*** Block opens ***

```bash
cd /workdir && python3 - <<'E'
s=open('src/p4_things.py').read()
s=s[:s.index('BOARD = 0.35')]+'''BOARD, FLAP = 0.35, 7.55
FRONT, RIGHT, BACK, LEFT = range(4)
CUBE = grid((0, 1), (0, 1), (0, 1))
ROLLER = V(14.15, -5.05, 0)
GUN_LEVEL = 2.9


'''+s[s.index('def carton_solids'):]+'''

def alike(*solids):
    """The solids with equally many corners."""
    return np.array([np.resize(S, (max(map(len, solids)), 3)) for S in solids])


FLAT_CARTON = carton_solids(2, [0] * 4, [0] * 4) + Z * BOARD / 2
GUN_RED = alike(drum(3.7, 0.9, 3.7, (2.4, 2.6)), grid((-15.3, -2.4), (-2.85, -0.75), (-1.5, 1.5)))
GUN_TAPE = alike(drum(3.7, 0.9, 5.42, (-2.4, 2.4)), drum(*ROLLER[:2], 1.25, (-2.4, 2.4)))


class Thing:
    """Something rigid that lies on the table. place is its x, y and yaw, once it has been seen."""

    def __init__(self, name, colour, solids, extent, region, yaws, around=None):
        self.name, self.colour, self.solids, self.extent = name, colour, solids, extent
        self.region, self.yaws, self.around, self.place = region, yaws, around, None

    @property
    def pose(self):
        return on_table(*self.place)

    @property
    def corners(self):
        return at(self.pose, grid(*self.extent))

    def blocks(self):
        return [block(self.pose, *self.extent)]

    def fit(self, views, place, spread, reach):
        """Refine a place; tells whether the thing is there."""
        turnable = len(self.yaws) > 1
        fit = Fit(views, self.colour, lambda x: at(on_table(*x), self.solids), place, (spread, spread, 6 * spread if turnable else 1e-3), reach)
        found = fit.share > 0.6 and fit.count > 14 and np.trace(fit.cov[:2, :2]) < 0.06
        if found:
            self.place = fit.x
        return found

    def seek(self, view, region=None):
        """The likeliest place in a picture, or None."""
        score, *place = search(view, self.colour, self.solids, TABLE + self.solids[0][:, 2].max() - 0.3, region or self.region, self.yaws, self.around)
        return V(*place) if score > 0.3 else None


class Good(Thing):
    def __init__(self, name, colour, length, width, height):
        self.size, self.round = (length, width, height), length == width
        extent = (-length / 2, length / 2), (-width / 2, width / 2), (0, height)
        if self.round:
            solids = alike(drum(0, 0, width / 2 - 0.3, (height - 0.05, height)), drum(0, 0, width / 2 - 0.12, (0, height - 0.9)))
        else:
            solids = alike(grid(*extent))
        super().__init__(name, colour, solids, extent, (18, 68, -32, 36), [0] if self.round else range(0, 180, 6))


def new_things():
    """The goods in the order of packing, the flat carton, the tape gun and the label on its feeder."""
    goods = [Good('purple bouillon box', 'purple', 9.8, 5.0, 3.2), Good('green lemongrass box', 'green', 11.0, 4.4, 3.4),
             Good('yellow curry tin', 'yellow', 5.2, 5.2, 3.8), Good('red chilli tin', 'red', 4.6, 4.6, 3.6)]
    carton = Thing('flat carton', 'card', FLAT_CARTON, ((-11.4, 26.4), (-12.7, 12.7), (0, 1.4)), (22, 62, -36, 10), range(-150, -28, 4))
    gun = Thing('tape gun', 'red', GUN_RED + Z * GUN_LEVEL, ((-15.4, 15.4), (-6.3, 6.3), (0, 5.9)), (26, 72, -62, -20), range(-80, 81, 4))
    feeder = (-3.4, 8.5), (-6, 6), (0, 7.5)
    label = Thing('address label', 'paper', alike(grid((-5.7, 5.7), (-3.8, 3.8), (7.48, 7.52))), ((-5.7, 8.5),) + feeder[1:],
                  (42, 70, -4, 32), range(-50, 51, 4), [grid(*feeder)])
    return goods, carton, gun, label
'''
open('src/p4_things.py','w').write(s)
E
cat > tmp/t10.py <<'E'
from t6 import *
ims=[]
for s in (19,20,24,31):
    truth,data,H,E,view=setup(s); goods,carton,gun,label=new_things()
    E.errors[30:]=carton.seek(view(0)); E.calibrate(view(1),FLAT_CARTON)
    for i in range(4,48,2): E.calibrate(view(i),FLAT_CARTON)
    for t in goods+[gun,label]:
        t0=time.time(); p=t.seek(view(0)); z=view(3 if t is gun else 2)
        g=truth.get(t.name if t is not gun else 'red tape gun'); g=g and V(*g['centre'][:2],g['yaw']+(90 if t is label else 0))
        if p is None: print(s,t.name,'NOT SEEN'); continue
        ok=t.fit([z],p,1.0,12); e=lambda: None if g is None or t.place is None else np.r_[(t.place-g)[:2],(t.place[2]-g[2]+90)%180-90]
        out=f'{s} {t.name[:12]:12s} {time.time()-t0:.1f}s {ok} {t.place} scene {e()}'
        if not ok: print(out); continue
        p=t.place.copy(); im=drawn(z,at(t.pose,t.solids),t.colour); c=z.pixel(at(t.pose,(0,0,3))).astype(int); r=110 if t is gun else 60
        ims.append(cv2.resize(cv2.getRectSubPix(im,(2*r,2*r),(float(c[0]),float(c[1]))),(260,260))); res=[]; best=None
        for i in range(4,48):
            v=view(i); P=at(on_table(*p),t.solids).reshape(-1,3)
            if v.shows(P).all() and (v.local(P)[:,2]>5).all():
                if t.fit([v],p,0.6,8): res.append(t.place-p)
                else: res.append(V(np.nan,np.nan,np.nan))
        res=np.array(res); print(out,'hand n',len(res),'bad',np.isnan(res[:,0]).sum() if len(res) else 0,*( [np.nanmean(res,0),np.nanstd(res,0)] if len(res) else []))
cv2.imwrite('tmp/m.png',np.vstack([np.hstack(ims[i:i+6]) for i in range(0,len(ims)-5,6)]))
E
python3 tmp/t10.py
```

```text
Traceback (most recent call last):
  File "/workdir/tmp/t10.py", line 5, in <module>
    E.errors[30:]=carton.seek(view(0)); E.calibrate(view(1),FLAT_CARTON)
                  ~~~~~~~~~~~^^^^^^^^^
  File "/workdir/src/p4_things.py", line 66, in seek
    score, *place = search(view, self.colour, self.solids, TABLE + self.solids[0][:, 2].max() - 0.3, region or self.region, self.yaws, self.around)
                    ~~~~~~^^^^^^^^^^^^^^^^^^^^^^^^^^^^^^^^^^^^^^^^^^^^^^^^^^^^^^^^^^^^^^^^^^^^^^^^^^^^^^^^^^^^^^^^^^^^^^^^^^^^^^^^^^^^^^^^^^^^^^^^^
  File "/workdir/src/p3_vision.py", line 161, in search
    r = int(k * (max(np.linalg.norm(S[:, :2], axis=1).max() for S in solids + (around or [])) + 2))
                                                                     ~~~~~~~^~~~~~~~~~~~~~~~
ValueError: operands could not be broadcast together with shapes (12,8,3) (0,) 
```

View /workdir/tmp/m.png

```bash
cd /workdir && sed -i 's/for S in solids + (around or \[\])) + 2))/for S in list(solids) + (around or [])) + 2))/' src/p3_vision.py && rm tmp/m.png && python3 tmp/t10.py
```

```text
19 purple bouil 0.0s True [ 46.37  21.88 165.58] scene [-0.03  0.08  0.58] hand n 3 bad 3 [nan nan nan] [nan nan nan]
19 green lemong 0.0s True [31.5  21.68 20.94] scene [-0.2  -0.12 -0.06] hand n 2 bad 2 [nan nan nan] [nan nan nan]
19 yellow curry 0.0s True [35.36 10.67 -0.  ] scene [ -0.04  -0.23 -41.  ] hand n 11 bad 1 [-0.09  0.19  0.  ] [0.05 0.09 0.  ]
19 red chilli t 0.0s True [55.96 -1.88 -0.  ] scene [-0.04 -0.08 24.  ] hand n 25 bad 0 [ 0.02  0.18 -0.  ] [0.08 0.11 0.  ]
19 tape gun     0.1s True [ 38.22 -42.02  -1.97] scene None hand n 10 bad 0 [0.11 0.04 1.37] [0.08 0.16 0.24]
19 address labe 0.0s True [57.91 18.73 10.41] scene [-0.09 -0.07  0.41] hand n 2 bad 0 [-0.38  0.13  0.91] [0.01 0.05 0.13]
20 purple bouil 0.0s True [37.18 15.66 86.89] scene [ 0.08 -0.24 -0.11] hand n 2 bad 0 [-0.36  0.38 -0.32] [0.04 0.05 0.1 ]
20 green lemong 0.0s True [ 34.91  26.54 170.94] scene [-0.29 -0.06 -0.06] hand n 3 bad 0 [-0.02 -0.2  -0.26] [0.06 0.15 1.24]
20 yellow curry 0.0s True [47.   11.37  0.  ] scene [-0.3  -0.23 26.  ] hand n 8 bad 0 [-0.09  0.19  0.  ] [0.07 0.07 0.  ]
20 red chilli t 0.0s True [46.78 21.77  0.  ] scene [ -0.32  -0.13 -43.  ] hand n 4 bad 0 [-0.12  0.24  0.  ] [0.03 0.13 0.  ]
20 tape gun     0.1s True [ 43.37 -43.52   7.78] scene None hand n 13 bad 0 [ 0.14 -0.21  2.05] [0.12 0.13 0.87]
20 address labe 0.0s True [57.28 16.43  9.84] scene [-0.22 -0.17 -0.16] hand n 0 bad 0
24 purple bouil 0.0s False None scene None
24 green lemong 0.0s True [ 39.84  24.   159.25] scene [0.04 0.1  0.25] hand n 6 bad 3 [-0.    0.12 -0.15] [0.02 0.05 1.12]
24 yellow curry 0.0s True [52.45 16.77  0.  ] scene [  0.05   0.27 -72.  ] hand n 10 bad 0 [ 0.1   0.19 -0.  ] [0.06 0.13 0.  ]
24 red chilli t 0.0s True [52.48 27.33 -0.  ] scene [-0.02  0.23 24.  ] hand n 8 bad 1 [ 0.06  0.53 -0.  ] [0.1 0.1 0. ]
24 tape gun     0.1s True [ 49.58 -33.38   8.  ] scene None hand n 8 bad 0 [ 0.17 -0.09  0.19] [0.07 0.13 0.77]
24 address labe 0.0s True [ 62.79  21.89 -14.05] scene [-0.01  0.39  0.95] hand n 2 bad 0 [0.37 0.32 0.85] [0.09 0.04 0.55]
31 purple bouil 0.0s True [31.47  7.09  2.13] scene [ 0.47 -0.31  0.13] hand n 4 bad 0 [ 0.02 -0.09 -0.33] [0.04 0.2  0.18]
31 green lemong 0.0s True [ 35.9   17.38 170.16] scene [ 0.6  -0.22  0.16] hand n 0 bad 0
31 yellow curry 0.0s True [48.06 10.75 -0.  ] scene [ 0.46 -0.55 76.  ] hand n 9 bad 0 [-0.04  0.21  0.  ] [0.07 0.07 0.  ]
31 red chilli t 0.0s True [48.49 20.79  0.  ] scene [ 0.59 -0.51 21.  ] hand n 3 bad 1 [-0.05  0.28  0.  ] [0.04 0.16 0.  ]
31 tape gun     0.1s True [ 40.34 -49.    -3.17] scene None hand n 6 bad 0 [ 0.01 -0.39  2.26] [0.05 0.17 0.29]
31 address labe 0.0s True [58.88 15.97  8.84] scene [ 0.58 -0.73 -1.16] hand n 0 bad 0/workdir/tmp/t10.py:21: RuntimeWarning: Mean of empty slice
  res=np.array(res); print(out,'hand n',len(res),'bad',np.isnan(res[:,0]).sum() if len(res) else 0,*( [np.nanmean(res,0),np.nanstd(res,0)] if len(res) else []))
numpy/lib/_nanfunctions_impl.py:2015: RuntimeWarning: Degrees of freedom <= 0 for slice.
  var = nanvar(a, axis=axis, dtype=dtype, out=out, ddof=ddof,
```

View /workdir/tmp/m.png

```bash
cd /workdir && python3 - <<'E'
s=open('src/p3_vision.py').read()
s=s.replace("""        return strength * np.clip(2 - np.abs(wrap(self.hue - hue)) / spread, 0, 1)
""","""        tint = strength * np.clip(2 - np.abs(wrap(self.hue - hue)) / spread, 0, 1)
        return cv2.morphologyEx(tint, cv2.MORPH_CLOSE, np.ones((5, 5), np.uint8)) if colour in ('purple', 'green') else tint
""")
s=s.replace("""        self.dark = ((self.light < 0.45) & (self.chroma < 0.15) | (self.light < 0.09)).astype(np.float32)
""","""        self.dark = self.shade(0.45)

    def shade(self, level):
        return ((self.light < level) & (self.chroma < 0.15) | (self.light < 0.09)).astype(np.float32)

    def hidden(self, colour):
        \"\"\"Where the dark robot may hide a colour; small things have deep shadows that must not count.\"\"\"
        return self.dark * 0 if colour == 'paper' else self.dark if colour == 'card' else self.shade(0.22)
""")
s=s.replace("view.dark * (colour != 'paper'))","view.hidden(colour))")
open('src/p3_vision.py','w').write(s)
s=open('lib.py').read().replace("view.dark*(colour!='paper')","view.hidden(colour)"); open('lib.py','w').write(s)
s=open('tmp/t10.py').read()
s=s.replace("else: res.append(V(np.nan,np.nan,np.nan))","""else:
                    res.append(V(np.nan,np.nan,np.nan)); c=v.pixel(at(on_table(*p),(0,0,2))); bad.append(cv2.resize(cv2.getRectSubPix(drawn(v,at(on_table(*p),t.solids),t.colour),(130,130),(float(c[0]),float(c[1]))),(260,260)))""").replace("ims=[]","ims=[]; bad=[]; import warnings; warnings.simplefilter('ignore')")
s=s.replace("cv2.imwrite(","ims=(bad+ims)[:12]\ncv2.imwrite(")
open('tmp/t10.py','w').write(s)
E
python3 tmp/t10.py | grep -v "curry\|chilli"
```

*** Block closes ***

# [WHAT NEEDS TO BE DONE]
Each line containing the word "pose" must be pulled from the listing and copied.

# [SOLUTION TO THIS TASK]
    def pose(self):
        return at(self.pose, grid(*self.extent))
        return [block(self.pose, *self.extent)]
        p=t.place.copy(); im=drawn(z,at(t.pose,t.solids),t.colour); c=z.pixel(at(t.pose,(0,0,3))).astype(int); r=110 if t is gun else 60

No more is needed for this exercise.